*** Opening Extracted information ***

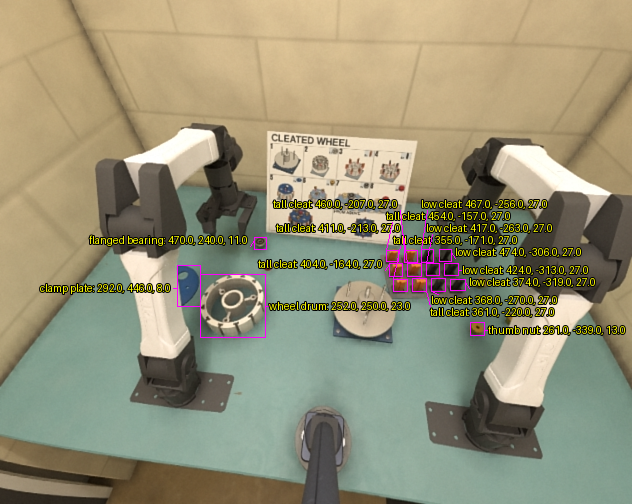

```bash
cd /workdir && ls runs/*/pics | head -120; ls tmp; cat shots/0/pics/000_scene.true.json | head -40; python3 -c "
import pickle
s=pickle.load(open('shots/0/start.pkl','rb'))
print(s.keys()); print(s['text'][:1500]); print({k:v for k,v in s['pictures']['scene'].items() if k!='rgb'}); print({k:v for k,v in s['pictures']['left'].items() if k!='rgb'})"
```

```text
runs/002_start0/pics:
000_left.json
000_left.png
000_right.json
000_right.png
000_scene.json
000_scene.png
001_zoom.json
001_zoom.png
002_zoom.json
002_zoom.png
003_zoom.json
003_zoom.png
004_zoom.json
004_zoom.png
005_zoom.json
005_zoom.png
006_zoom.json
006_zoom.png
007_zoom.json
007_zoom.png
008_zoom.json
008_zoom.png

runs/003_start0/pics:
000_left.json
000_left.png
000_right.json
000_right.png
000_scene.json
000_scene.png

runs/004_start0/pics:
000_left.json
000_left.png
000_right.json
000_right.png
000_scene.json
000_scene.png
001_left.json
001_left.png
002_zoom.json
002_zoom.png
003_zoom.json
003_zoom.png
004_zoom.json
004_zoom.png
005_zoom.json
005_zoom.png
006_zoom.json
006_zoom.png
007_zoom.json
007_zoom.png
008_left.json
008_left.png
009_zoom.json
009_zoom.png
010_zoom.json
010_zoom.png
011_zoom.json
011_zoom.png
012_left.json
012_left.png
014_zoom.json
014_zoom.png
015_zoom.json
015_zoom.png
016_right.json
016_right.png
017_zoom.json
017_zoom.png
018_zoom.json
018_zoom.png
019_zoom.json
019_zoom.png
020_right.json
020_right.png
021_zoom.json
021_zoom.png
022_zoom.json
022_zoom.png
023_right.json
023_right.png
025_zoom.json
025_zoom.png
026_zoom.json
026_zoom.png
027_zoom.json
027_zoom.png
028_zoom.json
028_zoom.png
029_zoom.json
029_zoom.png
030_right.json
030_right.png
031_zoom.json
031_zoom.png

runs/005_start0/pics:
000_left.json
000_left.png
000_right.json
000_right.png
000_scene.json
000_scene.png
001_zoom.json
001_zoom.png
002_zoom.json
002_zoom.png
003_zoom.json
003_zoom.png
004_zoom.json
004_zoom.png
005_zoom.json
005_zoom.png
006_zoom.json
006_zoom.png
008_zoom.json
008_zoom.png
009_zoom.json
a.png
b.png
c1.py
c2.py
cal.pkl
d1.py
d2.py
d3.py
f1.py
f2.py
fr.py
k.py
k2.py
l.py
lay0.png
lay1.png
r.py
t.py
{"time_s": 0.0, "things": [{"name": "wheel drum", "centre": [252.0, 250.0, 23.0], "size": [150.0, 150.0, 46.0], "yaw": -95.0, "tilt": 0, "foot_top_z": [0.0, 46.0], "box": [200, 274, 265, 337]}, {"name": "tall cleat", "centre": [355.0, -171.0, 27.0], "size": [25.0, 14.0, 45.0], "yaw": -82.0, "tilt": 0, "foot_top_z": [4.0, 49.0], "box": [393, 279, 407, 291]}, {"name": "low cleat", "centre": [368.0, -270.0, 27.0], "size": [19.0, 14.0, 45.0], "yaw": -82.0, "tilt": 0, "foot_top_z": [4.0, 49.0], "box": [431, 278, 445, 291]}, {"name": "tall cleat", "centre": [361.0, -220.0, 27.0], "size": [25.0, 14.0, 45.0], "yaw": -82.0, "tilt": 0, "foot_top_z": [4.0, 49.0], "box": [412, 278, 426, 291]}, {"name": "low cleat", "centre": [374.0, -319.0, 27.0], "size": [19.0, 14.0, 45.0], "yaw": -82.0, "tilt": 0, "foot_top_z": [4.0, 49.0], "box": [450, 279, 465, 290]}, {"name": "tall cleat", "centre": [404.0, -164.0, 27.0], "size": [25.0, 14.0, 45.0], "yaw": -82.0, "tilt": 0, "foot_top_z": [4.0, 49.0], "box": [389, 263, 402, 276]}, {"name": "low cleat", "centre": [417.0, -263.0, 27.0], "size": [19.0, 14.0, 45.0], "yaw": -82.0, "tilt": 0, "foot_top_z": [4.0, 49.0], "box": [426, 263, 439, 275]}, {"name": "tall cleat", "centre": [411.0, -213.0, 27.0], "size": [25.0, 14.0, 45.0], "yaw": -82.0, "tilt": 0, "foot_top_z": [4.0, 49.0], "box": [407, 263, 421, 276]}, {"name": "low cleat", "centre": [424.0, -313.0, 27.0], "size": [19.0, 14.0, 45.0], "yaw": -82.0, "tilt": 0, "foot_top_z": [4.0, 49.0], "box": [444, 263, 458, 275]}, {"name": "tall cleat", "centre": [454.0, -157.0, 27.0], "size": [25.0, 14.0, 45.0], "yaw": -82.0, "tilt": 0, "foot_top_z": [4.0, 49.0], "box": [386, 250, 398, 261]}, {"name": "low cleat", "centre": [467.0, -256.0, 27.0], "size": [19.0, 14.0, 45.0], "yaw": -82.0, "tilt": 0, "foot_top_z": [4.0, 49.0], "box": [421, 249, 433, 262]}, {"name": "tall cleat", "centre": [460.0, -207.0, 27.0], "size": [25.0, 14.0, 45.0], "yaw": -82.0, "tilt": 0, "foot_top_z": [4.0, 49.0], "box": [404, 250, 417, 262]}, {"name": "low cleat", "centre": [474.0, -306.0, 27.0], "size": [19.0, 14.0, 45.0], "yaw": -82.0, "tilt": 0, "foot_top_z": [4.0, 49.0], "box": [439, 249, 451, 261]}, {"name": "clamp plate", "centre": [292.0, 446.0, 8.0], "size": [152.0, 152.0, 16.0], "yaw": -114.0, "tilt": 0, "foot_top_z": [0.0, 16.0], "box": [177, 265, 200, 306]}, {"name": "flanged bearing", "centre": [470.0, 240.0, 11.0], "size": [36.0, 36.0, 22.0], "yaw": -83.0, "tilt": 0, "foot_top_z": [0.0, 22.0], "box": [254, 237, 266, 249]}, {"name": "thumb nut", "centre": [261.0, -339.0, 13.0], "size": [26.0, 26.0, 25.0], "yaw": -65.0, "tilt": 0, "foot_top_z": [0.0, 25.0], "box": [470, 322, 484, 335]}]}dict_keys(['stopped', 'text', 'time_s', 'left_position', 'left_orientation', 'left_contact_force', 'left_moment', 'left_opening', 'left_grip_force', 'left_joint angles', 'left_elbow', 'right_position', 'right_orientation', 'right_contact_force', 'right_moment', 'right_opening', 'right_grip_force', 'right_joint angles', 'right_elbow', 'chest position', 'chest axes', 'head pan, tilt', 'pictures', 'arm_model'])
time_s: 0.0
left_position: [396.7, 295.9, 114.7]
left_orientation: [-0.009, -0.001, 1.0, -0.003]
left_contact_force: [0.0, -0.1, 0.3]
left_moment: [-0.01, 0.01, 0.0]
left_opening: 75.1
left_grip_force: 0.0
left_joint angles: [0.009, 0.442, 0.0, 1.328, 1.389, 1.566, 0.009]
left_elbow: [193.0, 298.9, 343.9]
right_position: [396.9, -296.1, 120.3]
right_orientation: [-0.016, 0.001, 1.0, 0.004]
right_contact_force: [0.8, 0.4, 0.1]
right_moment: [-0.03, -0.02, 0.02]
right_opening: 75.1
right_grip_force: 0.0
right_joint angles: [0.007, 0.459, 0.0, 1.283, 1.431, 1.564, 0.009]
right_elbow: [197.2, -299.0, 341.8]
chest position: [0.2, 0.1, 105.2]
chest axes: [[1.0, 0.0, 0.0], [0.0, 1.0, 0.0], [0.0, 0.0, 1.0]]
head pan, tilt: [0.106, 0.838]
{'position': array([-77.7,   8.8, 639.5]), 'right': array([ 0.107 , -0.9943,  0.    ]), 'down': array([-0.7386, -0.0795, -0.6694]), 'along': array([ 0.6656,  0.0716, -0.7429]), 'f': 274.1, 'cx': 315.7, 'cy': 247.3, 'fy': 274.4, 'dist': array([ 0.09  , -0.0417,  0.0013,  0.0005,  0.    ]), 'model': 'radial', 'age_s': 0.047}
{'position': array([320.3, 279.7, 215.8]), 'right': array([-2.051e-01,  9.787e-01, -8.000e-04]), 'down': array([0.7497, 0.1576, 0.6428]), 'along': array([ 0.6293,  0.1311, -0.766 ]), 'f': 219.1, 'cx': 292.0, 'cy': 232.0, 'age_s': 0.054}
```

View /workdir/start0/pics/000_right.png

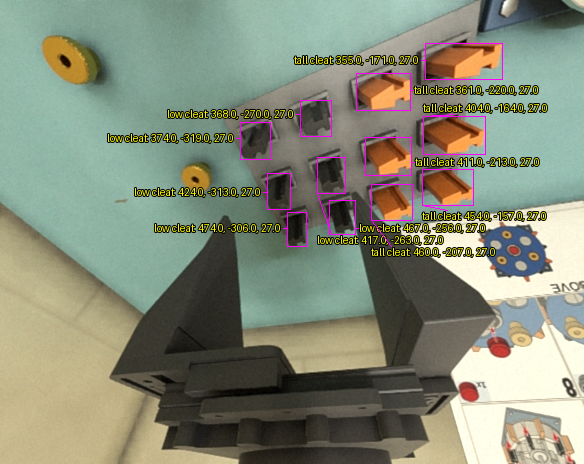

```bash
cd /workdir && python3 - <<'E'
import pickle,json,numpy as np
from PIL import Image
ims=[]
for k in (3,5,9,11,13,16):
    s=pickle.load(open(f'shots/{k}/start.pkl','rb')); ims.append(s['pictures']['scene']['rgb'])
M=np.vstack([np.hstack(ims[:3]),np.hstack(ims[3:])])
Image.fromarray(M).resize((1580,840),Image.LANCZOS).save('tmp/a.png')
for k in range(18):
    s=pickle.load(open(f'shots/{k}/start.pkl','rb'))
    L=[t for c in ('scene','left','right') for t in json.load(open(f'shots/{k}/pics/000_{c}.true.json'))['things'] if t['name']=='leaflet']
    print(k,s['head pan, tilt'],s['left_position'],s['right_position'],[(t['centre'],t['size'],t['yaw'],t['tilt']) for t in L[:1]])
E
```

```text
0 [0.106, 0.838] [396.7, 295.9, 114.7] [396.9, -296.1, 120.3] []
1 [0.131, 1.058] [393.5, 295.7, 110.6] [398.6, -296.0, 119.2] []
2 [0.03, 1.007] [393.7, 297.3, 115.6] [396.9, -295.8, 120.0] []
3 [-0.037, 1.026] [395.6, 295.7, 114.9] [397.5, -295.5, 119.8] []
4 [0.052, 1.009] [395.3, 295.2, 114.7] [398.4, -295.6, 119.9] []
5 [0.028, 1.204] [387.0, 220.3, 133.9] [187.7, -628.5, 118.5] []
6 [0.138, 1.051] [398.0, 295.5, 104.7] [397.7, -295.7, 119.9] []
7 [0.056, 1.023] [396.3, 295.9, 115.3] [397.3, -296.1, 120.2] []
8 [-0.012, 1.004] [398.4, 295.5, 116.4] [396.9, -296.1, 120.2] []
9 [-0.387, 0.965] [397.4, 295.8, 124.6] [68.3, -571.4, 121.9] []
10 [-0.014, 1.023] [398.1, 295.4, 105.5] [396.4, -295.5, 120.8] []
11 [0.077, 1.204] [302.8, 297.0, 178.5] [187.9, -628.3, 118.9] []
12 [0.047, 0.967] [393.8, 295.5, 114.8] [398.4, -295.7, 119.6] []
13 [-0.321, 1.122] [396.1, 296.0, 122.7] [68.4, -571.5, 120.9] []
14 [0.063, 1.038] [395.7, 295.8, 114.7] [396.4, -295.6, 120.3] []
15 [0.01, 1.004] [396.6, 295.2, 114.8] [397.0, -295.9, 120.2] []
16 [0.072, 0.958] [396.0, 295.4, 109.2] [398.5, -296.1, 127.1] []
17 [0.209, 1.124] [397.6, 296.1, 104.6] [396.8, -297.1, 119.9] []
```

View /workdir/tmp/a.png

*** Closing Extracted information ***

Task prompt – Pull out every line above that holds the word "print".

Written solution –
print(s.keys()); print(s['text'][:1500]); print({k:v for k,v in s['pictures']['scene'].items() if k!='rgb'}); print({k:v for k,v in s['pictures']['left'].items() if k!='rgb'})"
    print(k,s['head pan, tilt'],s['left_position'],s['right_position'],[(t['centre'],t['size'],t['yaw'],t['tilt']) for t in L[:1]])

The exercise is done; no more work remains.